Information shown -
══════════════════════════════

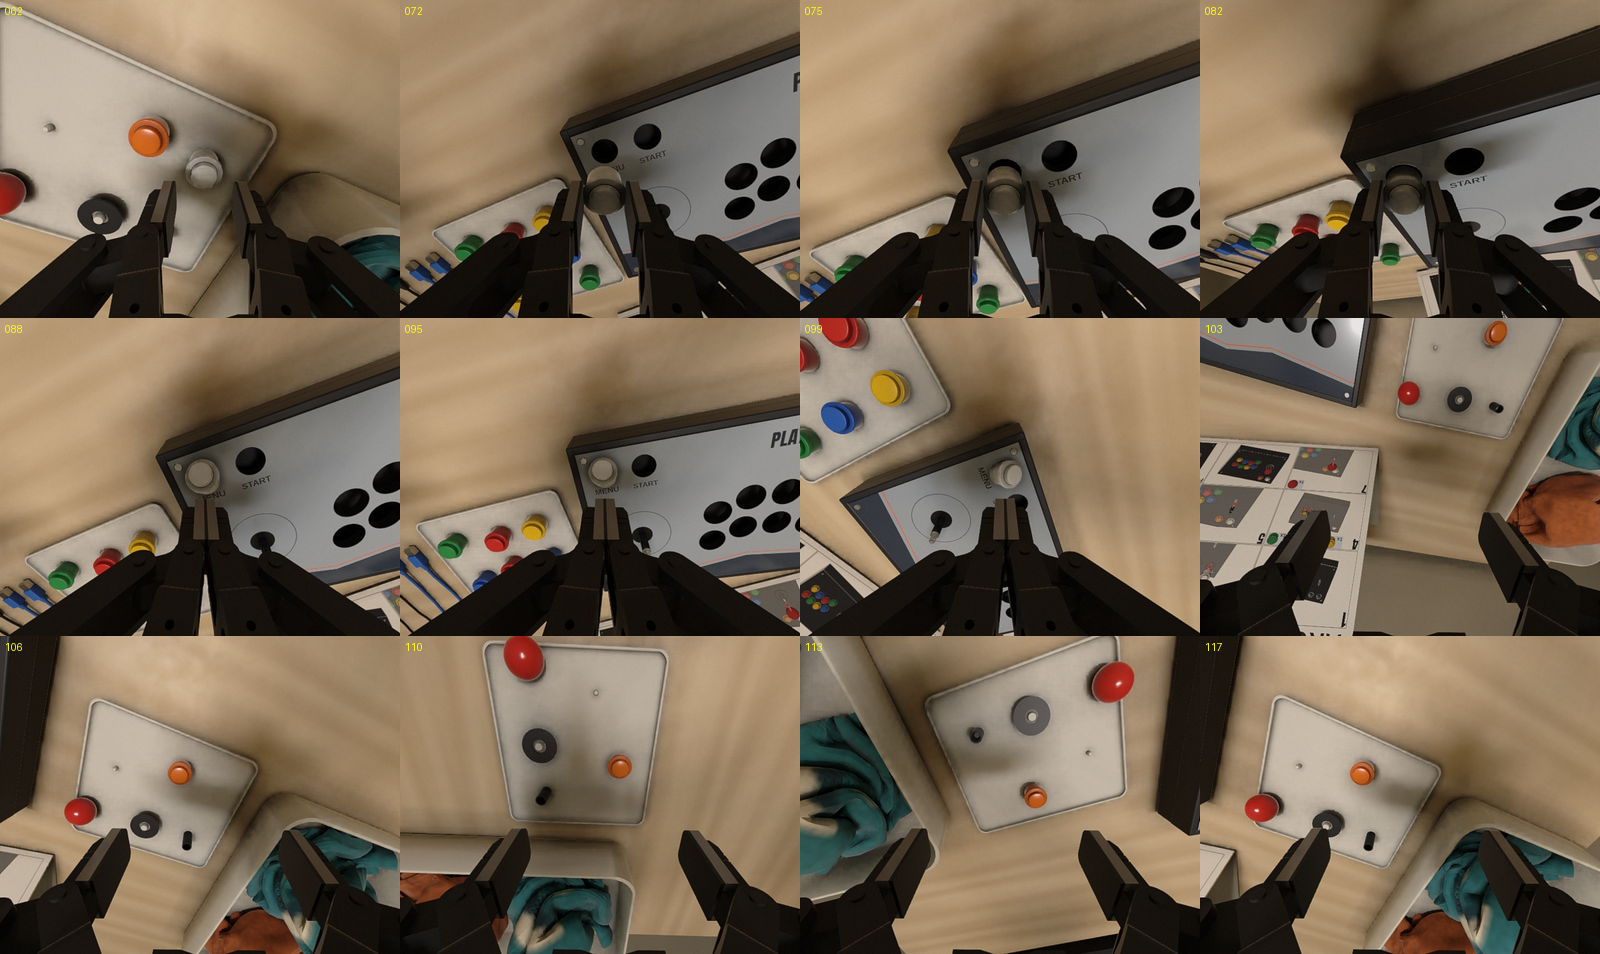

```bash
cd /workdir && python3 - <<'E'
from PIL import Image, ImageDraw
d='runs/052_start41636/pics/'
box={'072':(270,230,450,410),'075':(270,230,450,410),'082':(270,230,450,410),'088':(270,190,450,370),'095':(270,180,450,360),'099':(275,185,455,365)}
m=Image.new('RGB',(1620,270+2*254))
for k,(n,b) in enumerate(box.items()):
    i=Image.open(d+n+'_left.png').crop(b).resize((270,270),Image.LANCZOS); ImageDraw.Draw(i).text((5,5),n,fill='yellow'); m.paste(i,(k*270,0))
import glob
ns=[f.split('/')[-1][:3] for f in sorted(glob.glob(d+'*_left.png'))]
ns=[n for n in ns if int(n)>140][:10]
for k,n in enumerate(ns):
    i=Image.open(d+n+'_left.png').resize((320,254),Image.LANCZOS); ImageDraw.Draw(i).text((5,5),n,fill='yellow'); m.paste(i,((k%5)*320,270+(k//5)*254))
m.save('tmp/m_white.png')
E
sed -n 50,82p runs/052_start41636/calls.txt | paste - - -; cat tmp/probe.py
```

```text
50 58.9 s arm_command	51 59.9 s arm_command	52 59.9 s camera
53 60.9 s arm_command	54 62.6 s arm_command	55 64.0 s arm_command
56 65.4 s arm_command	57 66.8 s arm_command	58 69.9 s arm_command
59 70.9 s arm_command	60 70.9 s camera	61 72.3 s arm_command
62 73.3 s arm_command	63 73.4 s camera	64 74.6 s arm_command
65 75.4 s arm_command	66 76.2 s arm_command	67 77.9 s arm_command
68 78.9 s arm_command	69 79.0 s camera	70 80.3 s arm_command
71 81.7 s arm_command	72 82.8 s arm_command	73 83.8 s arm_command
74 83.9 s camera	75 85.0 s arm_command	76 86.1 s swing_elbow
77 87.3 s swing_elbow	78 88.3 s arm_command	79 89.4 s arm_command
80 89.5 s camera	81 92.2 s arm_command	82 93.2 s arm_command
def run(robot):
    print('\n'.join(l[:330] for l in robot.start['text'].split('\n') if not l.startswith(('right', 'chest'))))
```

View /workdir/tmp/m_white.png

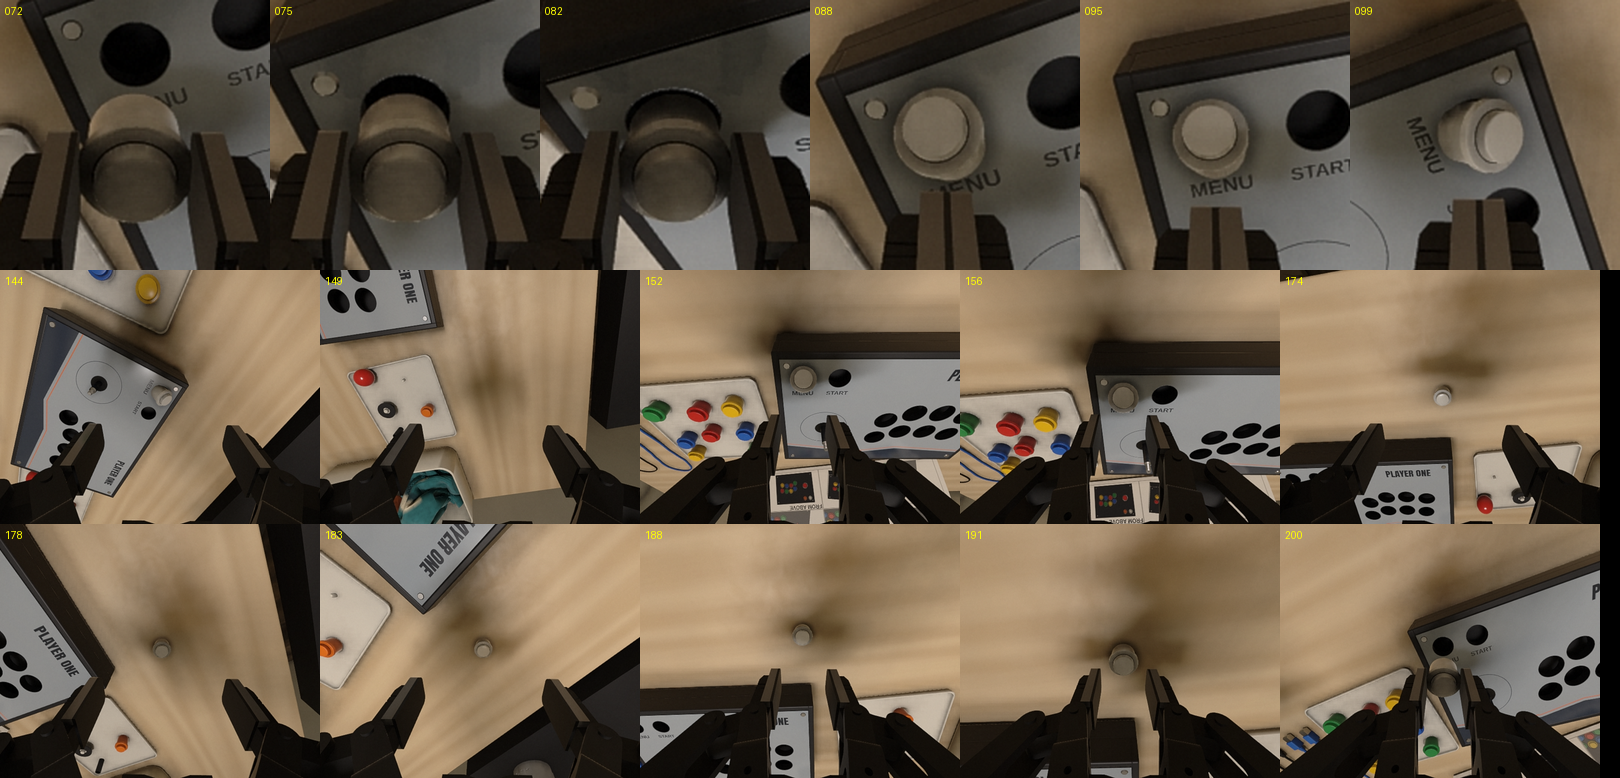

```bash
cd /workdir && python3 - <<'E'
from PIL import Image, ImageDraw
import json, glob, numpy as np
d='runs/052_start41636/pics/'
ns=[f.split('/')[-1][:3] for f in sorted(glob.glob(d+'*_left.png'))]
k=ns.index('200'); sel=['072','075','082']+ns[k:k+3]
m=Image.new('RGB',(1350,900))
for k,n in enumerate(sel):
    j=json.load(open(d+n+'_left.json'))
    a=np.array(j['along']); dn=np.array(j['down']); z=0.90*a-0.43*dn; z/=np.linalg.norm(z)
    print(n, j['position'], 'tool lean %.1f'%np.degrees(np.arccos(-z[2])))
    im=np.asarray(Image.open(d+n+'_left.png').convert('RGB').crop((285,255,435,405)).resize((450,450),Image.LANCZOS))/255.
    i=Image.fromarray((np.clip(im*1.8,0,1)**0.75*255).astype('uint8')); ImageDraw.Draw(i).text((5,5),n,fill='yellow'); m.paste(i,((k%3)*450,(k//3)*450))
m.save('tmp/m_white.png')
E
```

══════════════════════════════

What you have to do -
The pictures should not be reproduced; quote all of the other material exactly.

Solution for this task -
```bash
cd /workdir && python3 - <<'E'
from PIL import Image, ImageDraw
d='runs/052_start41636/pics/'
box={'072':(270,230,450,410),'075':(270,230,450,410),'082':(270,230,450,410),'088':(270,190,450,370),'095':(270,180,450,360),'099':(275,185,455,365)}
m=Image.new('RGB',(1620,270+2*254))
for k,(n,b) in enumerate(box.items()):
    i=Image.open(d+n+'_left.png').crop(b).resize((270,270),Image.LANCZOS); ImageDraw.Draw(i).text((5,5),n,fill='yellow'); m.paste(i,(k*270,0))
import glob
ns=[f.split('/')[-1][:3] for f in sorted(glob.glob(d+'*_left.png'))]
ns=[n for n in ns if int(n)>140][:10]
for k,n in enumerate(ns):
    i=Image.open(d+n+'_left.png').resize((320,254),Image.LANCZOS); ImageDraw.Draw(i).text((5,5),n,fill='yellow'); m.paste(i,((k%5)*320,270+(k//5)*254))
m.save('tmp/m_white.png')
E
sed -n 50,82p runs/052_start41636/calls.txt | paste - - -; cat tmp/probe.py
```

```text
50 58.9 s arm_command	51 59.9 s arm_command	52 59.9 s camera
53 60.9 s arm_command	54 62.6 s arm_command	55 64.0 s arm_command
56 65.4 s arm_command	57 66.8 s arm_command	58 69.9 s arm_command
59 70.9 s arm_command	60 70.9 s camera	61 72.3 s arm_command
62 73.3 s arm_command	63 73.4 s camera	64 74.6 s arm_command
65 75.4 s arm_command	66 76.2 s arm_command	67 77.9 s arm_command
68 78.9 s arm_command	69 79.0 s camera	70 80.3 s arm_command
71 81.7 s arm_command	72 82.8 s arm_command	73 83.8 s arm_command
74 83.9 s camera	75 85.0 s arm_command	76 86.1 s swing_elbow
77 87.3 s swing_elbow	78 88.3 s arm_command	79 89.4 s arm_command
80 89.5 s camera	81 92.2 s arm_command	82 93.2 s arm_command
def run(robot):
    print('\n'.join(l[:330] for l in robot.start['text'].split('\n') if not l.startswith(('right', 'chest'))))
```

View /workdir/tmp/m_white.png


```bash
cd /workdir && python3 - <<'E'
from PIL import Image, ImageDraw
import json, glob, numpy as np
d='runs/052_start41636/pics/'
ns=[f.split('/')[-1][:3] for f in sorted(glob.glob(d+'*_left.png'))]
k=ns.index('200'); sel=['072','075','082']+ns[k:k+3]
m=Image.new('RGB',(1350,900))
for k,n in enumerate(sel):
    j=json.load(open(d+n+'_left.json'))
    a=np.array(j['along']); dn=np.array(j['down']); z=0.90*a-0.43*dn; z/=np.linalg.norm(z)
    print(n, j['position'], 'tool lean %.1f'%np.degrees(np.arccos(-z[2])))
    im=np.asarray(Image.open(d+n+'_left.png').convert('RGB').crop((285,255,435,405)).resize((450,450),Image.LANCZOS))/255.
    i=Image.fromarray((np.clip(im*1.8,0,1)**0.75*255).astype('uint8')); ImageDraw.Draw(i).text((5,5),n,fill='yellow'); m.paste(i,((k%3)*450,(k//3)*450))
m.save('tmp/m_white.png')
E
```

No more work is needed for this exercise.